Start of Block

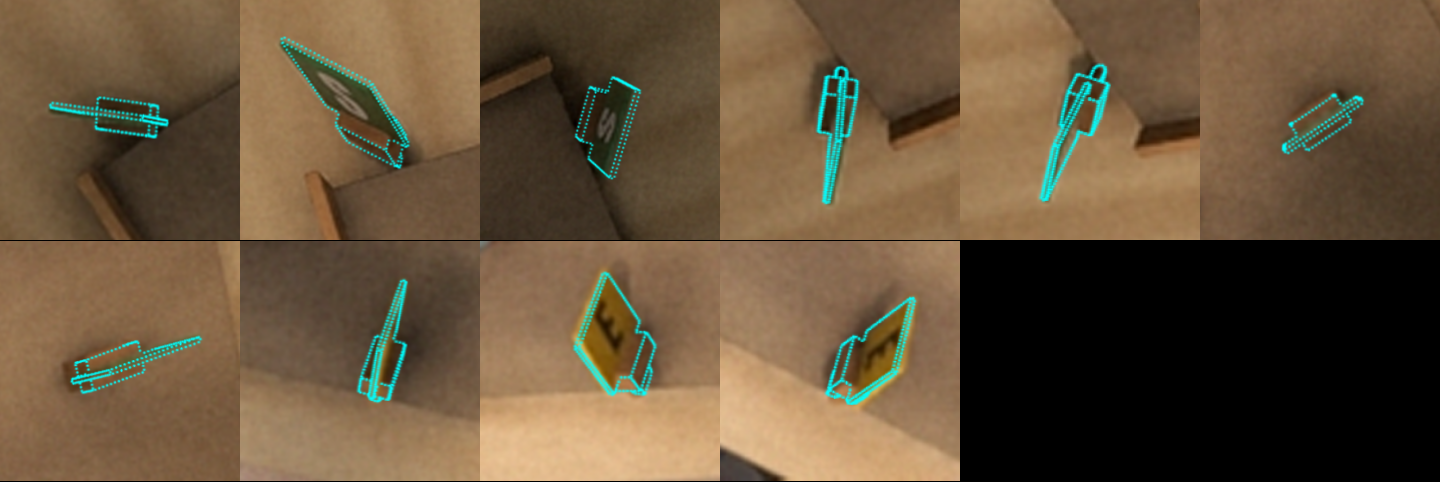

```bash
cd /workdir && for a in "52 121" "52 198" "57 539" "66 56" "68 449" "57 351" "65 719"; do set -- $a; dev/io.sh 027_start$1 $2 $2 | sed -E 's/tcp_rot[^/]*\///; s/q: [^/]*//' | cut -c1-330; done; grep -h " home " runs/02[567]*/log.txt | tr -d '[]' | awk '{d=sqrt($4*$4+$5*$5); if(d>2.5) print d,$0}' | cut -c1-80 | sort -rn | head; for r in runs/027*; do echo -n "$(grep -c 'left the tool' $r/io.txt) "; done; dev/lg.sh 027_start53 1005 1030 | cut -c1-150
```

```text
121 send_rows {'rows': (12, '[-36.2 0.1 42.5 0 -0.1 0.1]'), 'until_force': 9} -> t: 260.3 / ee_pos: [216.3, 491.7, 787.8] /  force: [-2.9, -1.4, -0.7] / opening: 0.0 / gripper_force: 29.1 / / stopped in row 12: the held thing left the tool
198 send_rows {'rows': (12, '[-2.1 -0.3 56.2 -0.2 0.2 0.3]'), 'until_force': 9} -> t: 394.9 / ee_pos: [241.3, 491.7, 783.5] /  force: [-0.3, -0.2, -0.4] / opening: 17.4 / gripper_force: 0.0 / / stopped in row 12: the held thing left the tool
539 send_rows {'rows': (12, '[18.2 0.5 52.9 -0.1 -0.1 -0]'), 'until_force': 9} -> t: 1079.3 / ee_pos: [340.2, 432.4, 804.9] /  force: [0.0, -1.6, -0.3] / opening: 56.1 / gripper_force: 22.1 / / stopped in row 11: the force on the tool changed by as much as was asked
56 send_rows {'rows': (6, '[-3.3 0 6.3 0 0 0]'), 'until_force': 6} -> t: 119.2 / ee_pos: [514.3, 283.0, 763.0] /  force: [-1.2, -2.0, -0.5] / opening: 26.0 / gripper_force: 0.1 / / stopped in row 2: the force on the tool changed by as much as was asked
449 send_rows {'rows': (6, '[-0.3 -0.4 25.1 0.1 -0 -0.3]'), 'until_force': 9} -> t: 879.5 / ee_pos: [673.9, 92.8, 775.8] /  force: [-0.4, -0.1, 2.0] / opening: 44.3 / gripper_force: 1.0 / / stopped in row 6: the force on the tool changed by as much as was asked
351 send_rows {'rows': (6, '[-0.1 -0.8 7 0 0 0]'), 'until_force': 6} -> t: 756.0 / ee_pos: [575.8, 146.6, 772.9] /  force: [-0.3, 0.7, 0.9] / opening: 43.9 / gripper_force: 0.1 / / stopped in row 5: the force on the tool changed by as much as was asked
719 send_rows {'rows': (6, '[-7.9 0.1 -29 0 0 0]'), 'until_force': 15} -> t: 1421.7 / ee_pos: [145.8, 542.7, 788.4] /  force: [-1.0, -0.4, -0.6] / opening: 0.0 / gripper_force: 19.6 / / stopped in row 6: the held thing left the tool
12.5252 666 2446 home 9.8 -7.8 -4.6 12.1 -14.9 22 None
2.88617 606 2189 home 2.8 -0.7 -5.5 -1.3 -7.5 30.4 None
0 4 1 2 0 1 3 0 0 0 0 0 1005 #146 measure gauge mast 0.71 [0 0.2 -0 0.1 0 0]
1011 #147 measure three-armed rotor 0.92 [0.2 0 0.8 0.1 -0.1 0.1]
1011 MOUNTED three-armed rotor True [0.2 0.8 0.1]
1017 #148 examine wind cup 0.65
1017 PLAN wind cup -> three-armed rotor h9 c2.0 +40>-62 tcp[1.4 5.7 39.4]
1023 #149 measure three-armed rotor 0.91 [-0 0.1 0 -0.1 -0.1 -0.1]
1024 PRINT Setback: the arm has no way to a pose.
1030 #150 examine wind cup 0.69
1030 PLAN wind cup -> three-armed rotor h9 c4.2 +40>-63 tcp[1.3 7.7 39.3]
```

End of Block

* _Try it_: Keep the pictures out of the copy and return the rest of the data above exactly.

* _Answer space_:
```bash
cd /workdir && for a in "52 121" "52 198" "57 539" "66 56" "68 449" "57 351" "65 719"; do set -- $a; dev/io.sh 027_start$1 $2 $2 | sed -E 's/tcp_rot[^/]*\///; s/q: [^/]*//' | cut -c1-330; done; grep -h " home " runs/02[567]*/log.txt | tr -d '[]' | awk '{d=sqrt($4*$4+$5*$5); if(d>2.5) print d,$0}' | cut -c1-80 | sort -rn | head; for r in runs/027*; do echo -n "$(grep -c 'left the tool' $r/io.txt) "; done; dev/lg.sh 027_start53 1005 1030 | cut -c1-150
```

```text
121 send_rows {'rows': (12, '[-36.2 0.1 42.5 0 -0.1 0.1]'), 'until_force': 9} -> t: 260.3 / ee_pos: [216.3, 491.7, 787.8] /  force: [-2.9, -1.4, -0.7] / opening: 0.0 / gripper_force: 29.1 / / stopped in row 12: the held thing left the tool
198 send_rows {'rows': (12, '[-2.1 -0.3 56.2 -0.2 0.2 0.3]'), 'until_force': 9} -> t: 394.9 / ee_pos: [241.3, 491.7, 783.5] /  force: [-0.3, -0.2, -0.4] / opening: 17.4 / gripper_force: 0.0 / / stopped in row 12: the held thing left the tool
539 send_rows {'rows': (12, '[18.2 0.5 52.9 -0.1 -0.1 -0]'), 'until_force': 9} -> t: 1079.3 / ee_pos: [340.2, 432.4, 804.9] /  force: [0.0, -1.6, -0.3] / opening: 56.1 / gripper_force: 22.1 / / stopped in row 11: the force on the tool changed by as much as was asked
56 send_rows {'rows': (6, '[-3.3 0 6.3 0 0 0]'), 'until_force': 6} -> t: 119.2 / ee_pos: [514.3, 283.0, 763.0] /  force: [-1.2, -2.0, -0.5] / opening: 26.0 / gripper_force: 0.1 / / stopped in row 2: the force on the tool changed by as much as was asked
449 send_rows {'rows': (6, '[-0.3 -0.4 25.1 0.1 -0 -0.3]'), 'until_force': 9} -> t: 879.5 / ee_pos: [673.9, 92.8, 775.8] /  force: [-0.4, -0.1, 2.0] / opening: 44.3 / gripper_force: 1.0 / / stopped in row 6: the force on the tool changed by as much as was asked
351 send_rows {'rows': (6, '[-0.1 -0.8 7 0 0 0]'), 'until_force': 6} -> t: 756.0 / ee_pos: [575.8, 146.6, 772.9] /  force: [-0.3, 0.7, 0.9] / opening: 43.9 / gripper_force: 0.1 / / stopped in row 5: the force on the tool changed by as much as was asked
719 send_rows {'rows': (6, '[-7.9 0.1 -29 0 0 0]'), 'until_force': 15} -> t: 1421.7 / ee_pos: [145.8, 542.7, 788.4] /  force: [-1.0, -0.4, -0.6] / opening: 0.0 / gripper_force: 19.6 / / stopped in row 6: the held thing left the tool
12.5252 666 2446 home 9.8 -7.8 -4.6 12.1 -14.9 22 None
2.88617 606 2189 home 2.8 -0.7 -5.5 -1.3 -7.5 30.4 None
0 4 1 2 0 1 3 0 0 0 0 0 1005 #146 measure gauge mast 0.71 [0 0.2 -0 0.1 0 0]
1011 #147 measure three-armed rotor 0.92 [0.2 0 0.8 0.1 -0.1 0.1]
1011 MOUNTED three-armed rotor True [0.2 0.8 0.1]
1017 #148 examine wind cup 0.65
1017 PLAN wind cup -> three-armed rotor h9 c2.0 +40>-62 tcp[1.4 5.7 39.4]
1023 #149 measure three-armed rotor 0.91 [-0 0.1 0 -0.1 -0.1 -0.1]
1024 PRINT Setback: the arm has no way to a pose.
1030 #150 examine wind cup 0.69
1030 PLAN wind cup -> three-armed rotor h9 c4.2 +40>-63 tcp[1.3 7.7 39.3]
```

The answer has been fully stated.